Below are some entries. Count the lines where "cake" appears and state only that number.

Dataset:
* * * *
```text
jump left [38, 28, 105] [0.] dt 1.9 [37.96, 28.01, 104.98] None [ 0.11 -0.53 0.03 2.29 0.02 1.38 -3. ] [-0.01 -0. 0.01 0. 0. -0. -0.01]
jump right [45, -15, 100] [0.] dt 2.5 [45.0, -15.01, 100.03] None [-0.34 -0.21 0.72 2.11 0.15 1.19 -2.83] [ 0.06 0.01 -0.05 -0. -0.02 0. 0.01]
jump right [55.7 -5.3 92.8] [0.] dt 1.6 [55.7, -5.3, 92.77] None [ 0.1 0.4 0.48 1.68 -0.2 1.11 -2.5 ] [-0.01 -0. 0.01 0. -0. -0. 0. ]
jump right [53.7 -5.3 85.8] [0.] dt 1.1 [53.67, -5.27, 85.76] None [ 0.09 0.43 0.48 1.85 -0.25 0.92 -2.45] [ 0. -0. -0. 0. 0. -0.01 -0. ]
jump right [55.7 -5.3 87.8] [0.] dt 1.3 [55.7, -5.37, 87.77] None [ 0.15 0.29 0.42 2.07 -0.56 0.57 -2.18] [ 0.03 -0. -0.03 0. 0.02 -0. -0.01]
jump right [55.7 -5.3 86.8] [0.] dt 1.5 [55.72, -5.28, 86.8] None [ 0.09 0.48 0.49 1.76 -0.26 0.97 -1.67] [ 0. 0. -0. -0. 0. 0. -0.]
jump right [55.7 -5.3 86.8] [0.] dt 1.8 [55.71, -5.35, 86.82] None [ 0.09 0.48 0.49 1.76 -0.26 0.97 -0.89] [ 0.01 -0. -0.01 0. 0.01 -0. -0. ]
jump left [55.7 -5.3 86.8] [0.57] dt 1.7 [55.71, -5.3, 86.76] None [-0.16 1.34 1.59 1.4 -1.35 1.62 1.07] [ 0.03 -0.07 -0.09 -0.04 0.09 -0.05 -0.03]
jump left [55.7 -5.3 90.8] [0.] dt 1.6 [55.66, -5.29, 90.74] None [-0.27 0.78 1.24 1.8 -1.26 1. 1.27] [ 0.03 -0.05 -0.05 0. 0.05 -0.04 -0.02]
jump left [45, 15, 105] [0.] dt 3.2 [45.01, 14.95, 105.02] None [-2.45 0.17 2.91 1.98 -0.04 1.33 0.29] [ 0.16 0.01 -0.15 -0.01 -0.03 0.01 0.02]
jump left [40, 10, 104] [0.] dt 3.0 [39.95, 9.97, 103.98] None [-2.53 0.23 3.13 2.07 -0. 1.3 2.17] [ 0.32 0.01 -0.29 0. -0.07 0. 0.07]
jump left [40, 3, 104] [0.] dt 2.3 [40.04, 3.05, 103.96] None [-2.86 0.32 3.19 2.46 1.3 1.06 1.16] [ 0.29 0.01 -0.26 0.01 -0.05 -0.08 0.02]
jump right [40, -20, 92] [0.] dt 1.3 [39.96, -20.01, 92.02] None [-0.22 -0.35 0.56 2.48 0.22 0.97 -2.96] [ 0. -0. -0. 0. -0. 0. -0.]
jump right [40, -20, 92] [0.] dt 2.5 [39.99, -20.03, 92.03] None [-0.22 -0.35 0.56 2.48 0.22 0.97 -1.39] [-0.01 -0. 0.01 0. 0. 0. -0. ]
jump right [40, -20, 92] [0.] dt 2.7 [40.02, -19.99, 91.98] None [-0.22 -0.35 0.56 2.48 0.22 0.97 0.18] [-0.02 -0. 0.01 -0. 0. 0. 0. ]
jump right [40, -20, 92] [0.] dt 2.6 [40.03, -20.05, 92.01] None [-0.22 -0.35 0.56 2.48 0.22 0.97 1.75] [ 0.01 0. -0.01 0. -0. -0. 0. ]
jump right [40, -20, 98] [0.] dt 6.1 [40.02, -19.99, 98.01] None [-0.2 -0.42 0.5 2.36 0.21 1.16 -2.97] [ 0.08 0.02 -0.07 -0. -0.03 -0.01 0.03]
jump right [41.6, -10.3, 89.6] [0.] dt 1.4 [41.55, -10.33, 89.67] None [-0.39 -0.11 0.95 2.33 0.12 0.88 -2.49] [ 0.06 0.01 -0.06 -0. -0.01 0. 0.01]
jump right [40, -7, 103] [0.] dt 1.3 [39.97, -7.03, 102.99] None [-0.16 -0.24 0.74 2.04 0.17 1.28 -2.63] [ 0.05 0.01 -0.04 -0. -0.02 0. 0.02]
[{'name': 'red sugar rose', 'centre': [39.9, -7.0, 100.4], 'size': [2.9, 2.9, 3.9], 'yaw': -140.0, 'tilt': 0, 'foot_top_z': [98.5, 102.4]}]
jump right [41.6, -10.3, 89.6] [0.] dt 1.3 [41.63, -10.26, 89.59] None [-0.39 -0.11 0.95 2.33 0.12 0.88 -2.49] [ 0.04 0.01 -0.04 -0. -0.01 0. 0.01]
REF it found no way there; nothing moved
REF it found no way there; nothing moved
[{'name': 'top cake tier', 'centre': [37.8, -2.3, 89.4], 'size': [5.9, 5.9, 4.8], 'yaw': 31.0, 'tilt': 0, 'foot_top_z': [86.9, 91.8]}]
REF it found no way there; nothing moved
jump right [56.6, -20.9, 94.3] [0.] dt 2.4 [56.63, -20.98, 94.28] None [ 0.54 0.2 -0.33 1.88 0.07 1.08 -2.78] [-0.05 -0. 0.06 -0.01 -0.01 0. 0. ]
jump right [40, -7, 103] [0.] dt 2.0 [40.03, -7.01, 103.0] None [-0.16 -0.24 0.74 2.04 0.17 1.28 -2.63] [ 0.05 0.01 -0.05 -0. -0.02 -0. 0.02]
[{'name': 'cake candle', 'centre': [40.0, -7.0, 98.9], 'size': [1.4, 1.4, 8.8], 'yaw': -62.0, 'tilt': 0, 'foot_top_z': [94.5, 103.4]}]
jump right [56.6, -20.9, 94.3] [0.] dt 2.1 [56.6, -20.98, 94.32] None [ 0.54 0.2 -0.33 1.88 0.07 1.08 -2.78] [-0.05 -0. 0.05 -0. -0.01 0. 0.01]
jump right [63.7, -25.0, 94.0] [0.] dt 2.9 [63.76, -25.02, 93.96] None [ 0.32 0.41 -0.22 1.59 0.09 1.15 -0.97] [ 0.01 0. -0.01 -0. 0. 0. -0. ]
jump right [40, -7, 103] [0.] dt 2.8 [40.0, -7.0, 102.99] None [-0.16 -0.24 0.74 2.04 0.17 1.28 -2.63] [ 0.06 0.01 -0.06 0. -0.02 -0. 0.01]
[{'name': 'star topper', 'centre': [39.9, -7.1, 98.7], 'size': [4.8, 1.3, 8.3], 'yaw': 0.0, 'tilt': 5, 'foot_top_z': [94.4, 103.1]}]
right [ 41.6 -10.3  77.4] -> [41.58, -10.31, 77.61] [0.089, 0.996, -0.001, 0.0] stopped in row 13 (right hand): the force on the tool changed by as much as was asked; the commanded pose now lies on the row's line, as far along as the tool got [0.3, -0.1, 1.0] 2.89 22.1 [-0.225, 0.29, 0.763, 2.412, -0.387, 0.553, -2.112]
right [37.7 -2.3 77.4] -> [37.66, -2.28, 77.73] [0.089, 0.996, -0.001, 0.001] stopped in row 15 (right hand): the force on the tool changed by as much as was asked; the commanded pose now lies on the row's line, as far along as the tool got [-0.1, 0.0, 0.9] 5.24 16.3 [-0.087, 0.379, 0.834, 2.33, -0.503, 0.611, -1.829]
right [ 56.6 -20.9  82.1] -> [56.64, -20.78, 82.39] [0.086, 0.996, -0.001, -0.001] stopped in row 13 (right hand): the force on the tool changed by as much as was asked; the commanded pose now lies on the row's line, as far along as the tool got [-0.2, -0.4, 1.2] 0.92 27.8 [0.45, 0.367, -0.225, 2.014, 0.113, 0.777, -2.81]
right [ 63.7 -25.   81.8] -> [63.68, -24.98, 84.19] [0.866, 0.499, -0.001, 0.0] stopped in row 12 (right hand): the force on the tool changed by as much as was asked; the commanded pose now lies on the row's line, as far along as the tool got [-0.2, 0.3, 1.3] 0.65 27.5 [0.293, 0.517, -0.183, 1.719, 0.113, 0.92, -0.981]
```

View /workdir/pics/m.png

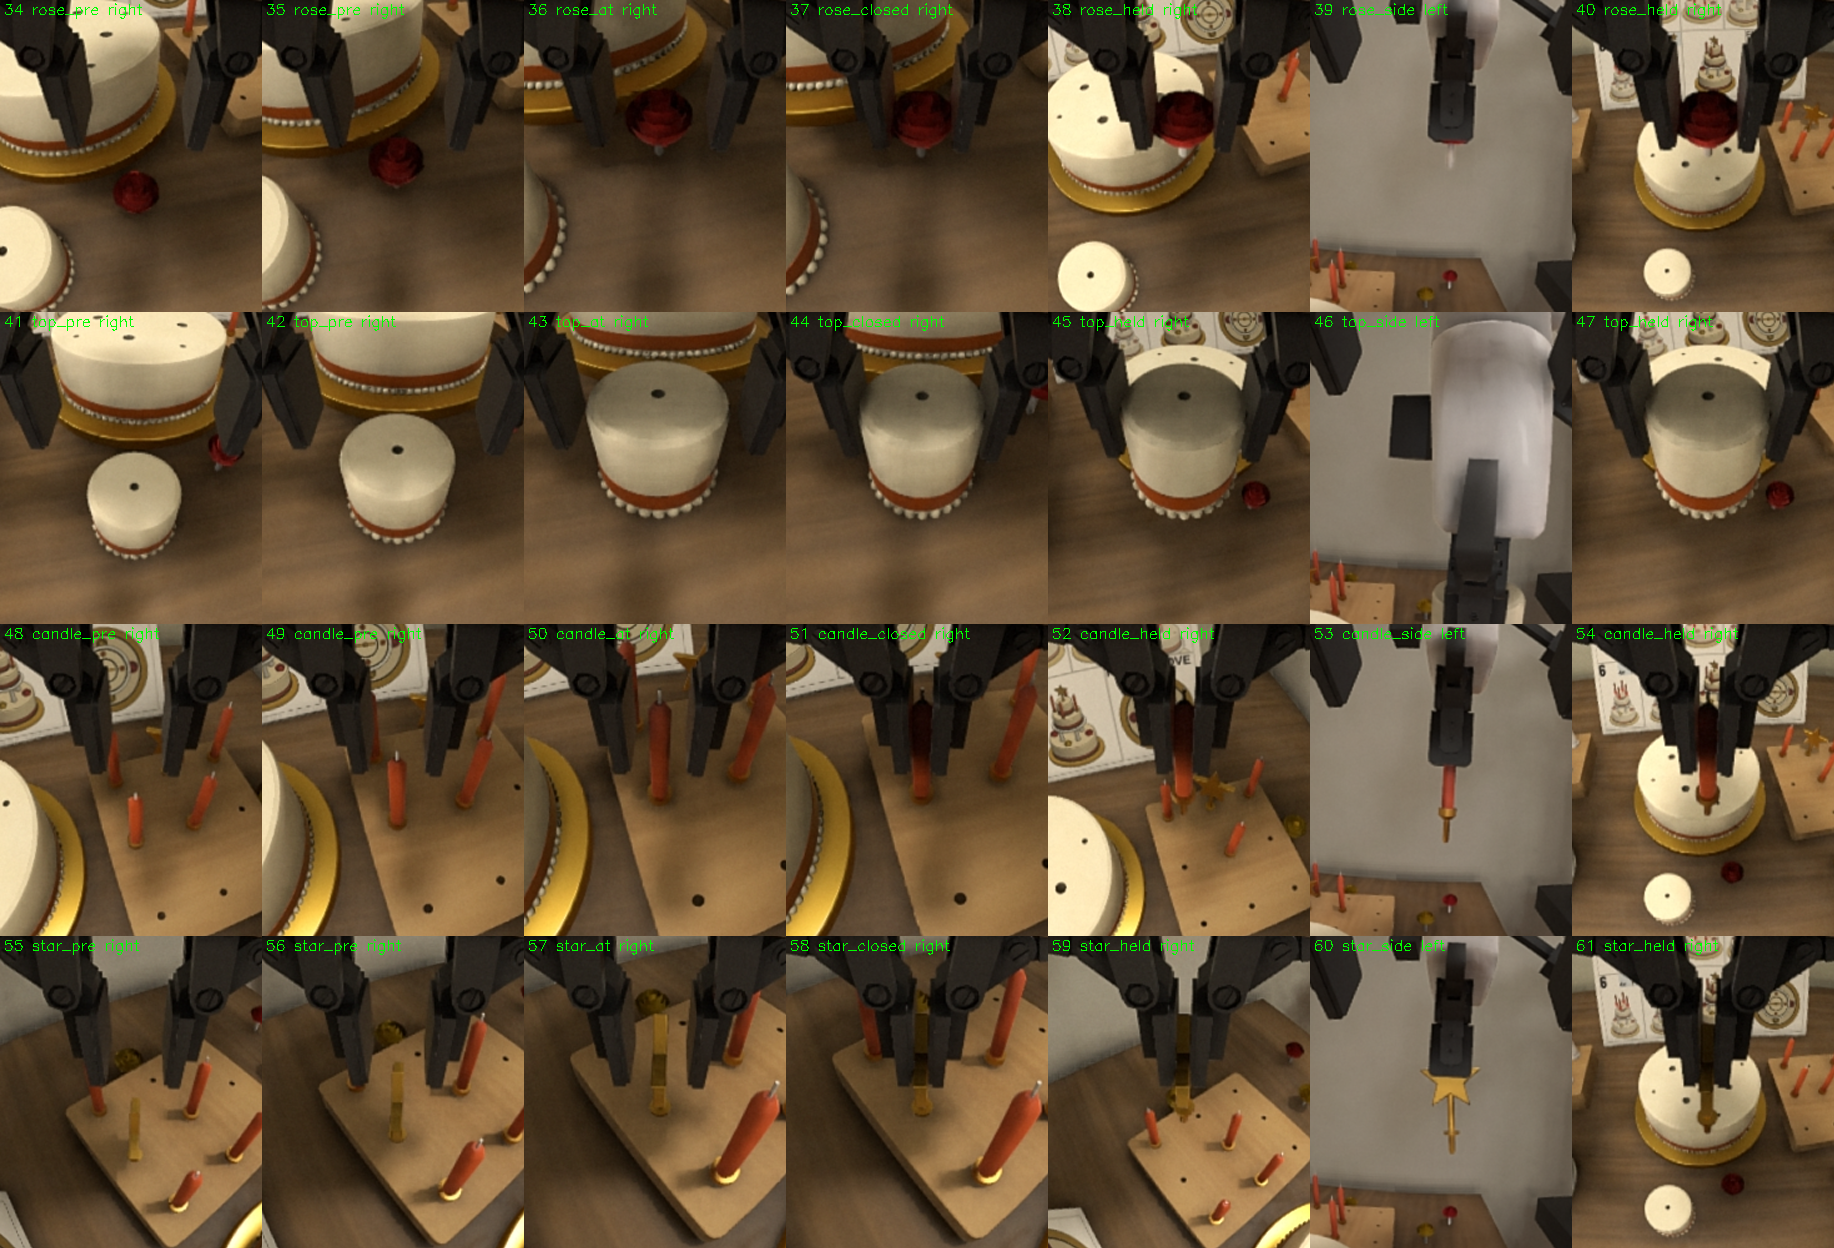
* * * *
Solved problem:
2